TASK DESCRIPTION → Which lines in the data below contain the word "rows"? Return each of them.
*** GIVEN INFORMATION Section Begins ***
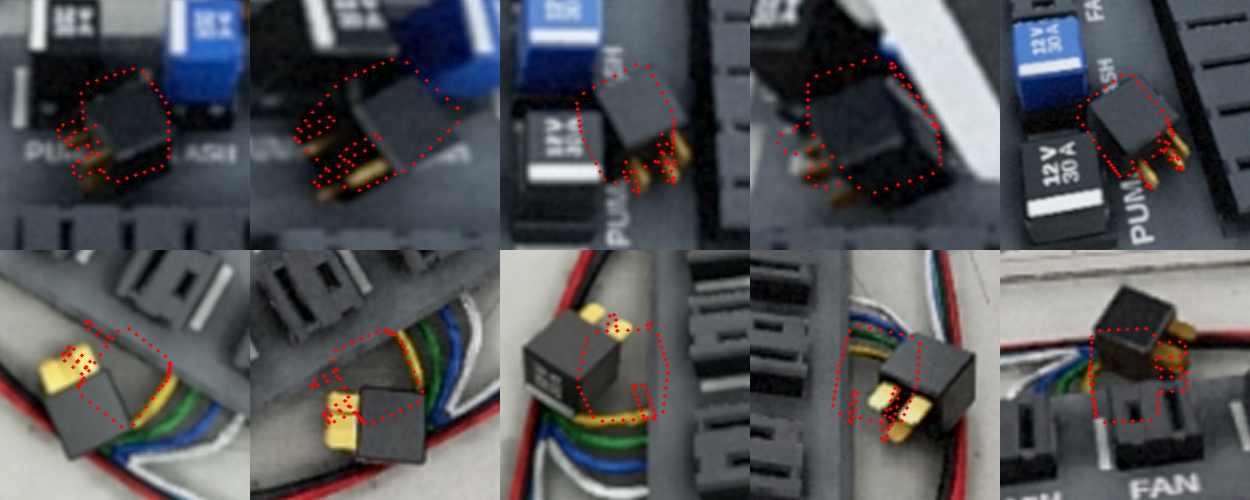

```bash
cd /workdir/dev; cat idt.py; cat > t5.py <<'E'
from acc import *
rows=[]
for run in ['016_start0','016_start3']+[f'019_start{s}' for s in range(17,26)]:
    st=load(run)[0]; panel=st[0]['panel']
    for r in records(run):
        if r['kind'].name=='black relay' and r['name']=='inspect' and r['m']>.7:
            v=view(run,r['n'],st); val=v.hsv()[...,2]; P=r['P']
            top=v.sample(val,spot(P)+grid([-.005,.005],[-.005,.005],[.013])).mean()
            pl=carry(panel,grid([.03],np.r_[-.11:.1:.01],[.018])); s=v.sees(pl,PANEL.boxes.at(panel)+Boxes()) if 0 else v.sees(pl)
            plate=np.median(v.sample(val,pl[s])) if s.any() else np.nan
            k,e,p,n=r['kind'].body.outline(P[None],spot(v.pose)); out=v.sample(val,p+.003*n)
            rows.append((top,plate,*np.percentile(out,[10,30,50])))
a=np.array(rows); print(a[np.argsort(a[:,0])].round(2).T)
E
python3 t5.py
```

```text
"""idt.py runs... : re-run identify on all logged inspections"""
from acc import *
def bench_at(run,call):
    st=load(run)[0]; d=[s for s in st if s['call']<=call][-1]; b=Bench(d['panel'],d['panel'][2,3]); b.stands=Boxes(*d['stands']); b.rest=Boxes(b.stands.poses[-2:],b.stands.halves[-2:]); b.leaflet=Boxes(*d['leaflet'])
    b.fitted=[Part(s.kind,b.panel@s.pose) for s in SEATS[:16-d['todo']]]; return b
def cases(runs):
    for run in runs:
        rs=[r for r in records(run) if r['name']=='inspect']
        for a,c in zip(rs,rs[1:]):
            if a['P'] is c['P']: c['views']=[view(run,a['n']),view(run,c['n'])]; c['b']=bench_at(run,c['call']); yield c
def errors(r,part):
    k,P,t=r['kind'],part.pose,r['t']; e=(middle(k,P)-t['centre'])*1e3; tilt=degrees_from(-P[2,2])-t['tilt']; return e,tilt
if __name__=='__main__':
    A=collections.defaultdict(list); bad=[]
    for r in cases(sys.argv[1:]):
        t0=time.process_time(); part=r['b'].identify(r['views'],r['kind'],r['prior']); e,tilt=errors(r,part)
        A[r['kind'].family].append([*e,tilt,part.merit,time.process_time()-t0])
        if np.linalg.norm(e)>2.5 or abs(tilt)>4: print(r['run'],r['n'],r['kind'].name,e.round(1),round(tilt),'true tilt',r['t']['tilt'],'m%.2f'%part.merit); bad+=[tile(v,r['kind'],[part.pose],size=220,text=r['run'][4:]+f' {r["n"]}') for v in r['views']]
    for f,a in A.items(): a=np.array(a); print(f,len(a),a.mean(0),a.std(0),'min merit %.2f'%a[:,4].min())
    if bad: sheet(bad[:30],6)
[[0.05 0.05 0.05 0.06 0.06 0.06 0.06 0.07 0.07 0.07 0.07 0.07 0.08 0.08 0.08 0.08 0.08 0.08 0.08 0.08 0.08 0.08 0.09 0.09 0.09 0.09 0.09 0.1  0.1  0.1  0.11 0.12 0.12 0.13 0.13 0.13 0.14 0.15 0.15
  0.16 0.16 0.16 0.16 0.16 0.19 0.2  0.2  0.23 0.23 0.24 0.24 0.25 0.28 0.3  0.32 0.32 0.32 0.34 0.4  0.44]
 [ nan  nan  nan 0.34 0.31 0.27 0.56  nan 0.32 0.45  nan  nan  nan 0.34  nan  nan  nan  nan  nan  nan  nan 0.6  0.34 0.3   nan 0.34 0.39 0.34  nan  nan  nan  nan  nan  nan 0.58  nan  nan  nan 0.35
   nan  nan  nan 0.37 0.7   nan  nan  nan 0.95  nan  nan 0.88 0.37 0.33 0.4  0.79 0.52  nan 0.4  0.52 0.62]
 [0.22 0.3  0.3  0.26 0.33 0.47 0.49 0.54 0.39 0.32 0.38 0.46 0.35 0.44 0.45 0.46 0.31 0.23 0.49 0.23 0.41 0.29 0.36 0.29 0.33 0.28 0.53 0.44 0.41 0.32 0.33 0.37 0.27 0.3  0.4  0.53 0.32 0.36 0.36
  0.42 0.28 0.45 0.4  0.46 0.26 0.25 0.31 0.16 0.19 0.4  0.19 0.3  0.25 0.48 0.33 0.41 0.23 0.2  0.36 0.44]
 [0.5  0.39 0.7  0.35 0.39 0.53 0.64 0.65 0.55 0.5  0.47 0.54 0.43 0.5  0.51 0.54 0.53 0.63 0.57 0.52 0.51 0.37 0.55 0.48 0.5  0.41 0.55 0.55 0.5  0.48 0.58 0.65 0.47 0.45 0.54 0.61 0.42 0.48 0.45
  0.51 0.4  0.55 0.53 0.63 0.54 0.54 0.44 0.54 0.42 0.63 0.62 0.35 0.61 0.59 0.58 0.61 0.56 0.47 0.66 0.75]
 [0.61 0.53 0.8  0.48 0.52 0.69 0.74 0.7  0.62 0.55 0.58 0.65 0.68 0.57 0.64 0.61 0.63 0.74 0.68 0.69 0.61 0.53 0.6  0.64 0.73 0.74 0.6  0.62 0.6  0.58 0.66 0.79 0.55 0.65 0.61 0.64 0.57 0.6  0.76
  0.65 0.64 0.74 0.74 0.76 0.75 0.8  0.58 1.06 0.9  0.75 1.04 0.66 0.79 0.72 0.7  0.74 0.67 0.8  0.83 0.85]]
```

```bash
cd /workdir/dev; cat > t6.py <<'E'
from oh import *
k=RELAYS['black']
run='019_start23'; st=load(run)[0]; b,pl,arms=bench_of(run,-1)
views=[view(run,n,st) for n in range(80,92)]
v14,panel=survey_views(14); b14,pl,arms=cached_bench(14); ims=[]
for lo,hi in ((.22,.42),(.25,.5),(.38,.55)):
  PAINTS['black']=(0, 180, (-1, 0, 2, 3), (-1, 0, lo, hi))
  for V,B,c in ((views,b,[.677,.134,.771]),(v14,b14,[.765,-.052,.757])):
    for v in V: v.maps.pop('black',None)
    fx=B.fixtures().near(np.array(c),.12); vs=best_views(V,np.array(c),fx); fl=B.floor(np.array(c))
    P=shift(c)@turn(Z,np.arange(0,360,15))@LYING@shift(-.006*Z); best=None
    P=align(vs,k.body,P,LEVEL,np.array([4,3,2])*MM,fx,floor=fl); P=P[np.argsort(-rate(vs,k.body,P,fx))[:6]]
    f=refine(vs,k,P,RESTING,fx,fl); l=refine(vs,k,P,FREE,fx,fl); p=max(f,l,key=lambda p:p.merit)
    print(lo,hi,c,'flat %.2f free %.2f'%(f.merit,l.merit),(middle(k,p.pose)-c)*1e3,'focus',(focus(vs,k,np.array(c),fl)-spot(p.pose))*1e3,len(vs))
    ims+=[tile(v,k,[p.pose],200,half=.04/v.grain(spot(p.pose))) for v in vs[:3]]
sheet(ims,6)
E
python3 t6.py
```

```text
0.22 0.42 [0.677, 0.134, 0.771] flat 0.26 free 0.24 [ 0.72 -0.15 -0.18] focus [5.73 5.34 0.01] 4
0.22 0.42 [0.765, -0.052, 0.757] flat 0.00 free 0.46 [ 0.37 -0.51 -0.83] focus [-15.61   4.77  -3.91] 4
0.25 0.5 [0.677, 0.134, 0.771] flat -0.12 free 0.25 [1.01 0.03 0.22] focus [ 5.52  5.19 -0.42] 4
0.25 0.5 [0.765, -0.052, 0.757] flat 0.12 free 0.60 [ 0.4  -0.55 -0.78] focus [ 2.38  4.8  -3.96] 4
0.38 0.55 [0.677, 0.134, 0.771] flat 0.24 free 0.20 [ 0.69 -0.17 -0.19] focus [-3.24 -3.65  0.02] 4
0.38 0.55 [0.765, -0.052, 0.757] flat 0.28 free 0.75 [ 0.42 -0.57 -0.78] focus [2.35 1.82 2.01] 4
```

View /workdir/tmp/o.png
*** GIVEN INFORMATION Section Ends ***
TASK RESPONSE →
rows=[]
            rows.append((top,plate,*np.percentile(out,[10,30,50])))
a=np.array(rows); print(a[np.argsort(a[:,0])].round(2).T)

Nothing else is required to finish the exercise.